I’m speaking about Clair Obscur, not AI. Don’t you feel surprised that as soon as they get a big boost from the game award, you see people left and right creating dramas for whatever reason they find? Some forgotten AI texture in the final game? Really?
My apology for jumping on that bandwagon. I’m unfortunately not totally immune to that either 😅
On the other hand, IGA did forbid AI on the whole project pipeline, and if I find it a bit overblown, it is their choice, and I’ll respect that.
What baffles me is all the hate Clair Obscur got because of that. The vast majority was made by hand, and the game is good. If the story was AI gen, or the music, I’d agree, but a fucking texture? In which way would it suddenly make a multiple year project shit like some pretends?
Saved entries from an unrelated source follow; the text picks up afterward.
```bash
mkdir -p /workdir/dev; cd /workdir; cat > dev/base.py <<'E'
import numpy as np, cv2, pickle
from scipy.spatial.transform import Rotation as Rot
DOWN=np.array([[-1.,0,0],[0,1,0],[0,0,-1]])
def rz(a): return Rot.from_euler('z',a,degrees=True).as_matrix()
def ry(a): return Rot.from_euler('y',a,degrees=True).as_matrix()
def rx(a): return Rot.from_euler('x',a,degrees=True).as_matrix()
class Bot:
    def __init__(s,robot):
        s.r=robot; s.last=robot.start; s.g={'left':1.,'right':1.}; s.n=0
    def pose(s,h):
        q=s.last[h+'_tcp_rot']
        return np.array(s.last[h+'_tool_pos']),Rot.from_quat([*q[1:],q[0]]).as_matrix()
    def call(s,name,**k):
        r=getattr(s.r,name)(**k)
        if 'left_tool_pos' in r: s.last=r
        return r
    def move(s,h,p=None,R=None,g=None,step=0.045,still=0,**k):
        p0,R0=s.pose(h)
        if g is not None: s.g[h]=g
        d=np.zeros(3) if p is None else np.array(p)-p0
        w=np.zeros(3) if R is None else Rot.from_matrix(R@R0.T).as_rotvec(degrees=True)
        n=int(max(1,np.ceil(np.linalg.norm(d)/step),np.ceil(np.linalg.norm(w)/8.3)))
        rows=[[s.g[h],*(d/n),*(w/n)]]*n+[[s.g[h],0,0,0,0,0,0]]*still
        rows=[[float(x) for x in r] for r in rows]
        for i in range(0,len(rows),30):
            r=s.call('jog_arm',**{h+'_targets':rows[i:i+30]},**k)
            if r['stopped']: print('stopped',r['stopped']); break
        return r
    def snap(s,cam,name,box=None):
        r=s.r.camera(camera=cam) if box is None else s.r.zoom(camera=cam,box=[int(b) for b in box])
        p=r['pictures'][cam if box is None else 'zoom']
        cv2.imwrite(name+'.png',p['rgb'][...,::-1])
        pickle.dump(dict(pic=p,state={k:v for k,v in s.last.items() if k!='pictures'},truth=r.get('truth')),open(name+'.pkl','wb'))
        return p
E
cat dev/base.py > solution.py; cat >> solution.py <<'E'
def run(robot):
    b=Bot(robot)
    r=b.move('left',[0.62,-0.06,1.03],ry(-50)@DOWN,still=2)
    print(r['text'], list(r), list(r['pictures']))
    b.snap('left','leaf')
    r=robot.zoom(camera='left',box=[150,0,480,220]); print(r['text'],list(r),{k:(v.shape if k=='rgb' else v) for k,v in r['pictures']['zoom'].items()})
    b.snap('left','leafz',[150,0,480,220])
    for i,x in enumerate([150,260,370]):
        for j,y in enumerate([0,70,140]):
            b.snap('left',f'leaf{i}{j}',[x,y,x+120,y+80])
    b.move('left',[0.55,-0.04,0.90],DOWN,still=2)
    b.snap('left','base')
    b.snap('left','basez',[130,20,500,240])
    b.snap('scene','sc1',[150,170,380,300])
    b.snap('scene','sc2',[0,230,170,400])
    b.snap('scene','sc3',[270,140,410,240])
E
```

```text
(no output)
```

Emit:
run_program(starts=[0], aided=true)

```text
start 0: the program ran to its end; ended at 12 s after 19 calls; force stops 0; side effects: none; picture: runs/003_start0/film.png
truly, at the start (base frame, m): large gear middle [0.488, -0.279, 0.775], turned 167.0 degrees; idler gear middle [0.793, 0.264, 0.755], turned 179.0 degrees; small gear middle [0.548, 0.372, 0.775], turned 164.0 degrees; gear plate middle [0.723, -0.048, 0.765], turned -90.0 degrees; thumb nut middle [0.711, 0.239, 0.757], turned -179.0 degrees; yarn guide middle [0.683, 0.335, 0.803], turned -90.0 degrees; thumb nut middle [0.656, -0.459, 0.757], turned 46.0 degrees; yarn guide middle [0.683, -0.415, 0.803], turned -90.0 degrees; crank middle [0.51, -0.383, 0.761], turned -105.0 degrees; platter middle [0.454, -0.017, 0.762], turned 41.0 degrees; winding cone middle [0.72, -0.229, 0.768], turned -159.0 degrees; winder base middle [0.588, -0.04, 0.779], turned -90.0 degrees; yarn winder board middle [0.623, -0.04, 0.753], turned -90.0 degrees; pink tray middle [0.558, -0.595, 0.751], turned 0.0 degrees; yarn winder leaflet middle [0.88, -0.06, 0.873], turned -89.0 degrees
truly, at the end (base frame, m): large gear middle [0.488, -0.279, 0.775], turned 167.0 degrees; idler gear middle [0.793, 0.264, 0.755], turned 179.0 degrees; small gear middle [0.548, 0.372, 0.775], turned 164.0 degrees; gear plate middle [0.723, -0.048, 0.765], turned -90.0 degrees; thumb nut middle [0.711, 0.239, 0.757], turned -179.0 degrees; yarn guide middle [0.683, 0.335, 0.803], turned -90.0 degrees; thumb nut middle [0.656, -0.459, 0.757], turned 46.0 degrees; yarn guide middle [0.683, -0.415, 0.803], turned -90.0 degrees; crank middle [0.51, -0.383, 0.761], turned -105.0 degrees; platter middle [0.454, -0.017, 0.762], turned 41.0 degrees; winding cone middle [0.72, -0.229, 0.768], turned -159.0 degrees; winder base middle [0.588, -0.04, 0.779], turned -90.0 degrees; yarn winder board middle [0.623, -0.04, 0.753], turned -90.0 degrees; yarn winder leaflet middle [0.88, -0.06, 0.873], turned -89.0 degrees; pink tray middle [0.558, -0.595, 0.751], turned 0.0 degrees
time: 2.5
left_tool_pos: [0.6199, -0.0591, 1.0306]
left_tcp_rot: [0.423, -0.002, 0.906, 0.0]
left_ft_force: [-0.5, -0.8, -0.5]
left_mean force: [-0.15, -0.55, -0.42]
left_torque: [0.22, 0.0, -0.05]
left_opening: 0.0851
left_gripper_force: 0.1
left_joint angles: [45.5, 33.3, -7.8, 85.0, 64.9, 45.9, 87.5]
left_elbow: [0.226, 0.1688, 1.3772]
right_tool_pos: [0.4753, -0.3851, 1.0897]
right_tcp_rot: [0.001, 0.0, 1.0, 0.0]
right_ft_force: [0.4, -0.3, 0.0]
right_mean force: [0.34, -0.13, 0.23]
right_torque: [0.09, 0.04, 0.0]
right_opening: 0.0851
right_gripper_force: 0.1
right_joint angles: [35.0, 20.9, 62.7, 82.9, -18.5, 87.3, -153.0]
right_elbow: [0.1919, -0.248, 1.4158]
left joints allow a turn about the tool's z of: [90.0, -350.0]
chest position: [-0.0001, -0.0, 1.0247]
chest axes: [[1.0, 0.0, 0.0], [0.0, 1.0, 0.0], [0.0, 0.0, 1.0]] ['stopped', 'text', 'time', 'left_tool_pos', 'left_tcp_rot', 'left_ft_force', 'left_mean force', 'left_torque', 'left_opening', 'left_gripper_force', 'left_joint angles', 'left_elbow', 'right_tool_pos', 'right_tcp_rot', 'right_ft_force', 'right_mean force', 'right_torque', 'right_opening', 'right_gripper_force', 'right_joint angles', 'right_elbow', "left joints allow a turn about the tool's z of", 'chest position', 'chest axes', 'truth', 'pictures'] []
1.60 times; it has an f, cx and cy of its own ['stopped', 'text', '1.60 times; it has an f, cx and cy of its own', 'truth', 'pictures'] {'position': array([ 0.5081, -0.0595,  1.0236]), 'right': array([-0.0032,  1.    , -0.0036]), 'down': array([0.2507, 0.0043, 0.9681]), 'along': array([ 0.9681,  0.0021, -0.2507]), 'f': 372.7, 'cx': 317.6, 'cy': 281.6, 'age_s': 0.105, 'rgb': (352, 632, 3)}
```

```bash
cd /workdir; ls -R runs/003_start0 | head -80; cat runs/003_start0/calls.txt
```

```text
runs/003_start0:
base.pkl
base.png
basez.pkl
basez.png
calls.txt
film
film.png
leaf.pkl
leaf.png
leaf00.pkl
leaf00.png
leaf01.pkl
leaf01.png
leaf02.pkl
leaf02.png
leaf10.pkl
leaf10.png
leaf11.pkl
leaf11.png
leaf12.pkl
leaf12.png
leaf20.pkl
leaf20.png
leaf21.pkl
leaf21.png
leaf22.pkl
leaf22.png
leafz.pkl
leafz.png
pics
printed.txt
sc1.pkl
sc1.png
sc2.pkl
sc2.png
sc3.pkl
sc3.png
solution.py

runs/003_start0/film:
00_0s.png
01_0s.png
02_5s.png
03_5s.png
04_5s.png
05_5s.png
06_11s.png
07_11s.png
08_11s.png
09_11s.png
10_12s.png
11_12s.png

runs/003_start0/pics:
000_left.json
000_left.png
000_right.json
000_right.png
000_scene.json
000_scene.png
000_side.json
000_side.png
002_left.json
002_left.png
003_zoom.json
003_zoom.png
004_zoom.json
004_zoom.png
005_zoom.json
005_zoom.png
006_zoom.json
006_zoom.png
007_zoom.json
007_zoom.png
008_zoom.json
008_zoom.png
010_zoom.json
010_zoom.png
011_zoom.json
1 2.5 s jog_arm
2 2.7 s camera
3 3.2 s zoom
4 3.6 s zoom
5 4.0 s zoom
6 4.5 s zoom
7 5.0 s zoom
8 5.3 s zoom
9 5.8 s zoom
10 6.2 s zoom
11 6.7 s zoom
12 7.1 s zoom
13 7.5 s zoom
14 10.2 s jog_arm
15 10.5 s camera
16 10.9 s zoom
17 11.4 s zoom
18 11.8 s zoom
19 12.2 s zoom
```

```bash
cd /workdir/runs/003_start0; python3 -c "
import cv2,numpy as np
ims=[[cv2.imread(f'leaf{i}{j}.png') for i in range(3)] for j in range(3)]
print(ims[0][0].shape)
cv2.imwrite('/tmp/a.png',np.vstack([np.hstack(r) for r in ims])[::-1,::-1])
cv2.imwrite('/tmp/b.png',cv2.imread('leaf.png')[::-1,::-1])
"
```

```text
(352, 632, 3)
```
The problem was that it was sold to consumers at all without consent. You don’t get off scot free when you accidently leave some cocaine for the inlaws to find. There was malicious intent just by not disclosing its usage
You bring this up and imply we’re agreeing here, but I find it odd that you immediately backtrack and say that AI usage in general, not OpenOrca usage, is a-okay. It’s entirely irrelevant what AI tool you use if this company didn’t
Yes. A placeholder texture should be made to be obvious that it’s a placeholder. As soon as it doesn’t do that, it’s failed at its job. By using AI like this, you’re effectively making the QA’s job 10 times harder, as now they have to stare at every texture to make sure it’s not AI generated
Yes. Because information came out on a large platform that allowed more people to hear about it compared to when it was initially released.
I actually played through Clair Obscur about two months ago and gave it a very hearty review on steam, but as soon as I heard that they used AI without disclosing it that changed into a very charged negative thumbs down. It’s very easy to pretend that people just hate things because they’re popular, you see it all the time with youtubers and movies after all. Unfortunately, there’s usually a very good reason that irks these people
You seem to have missed my main point, and it’s not just here, either. You eluded to this frame of mind multiple times when writing these past two comments. My entire argument is that it was incredibly scummy to not disclose the usage of AI, robbing the buyer of any agency in the matter
Me responding to your other points is really just entertaining their idea, rather than engaging in a thoughtful discussion, as the only response you had for this main point was mainly along the lines of the above quote I’m responding to, which is really just moving goalposts
By acting like it doesn’t matter because everything else is good, you’re kind of weirdly conceding the point, as if it didn’t matter if they did it, then why shouldn’t they disclose it?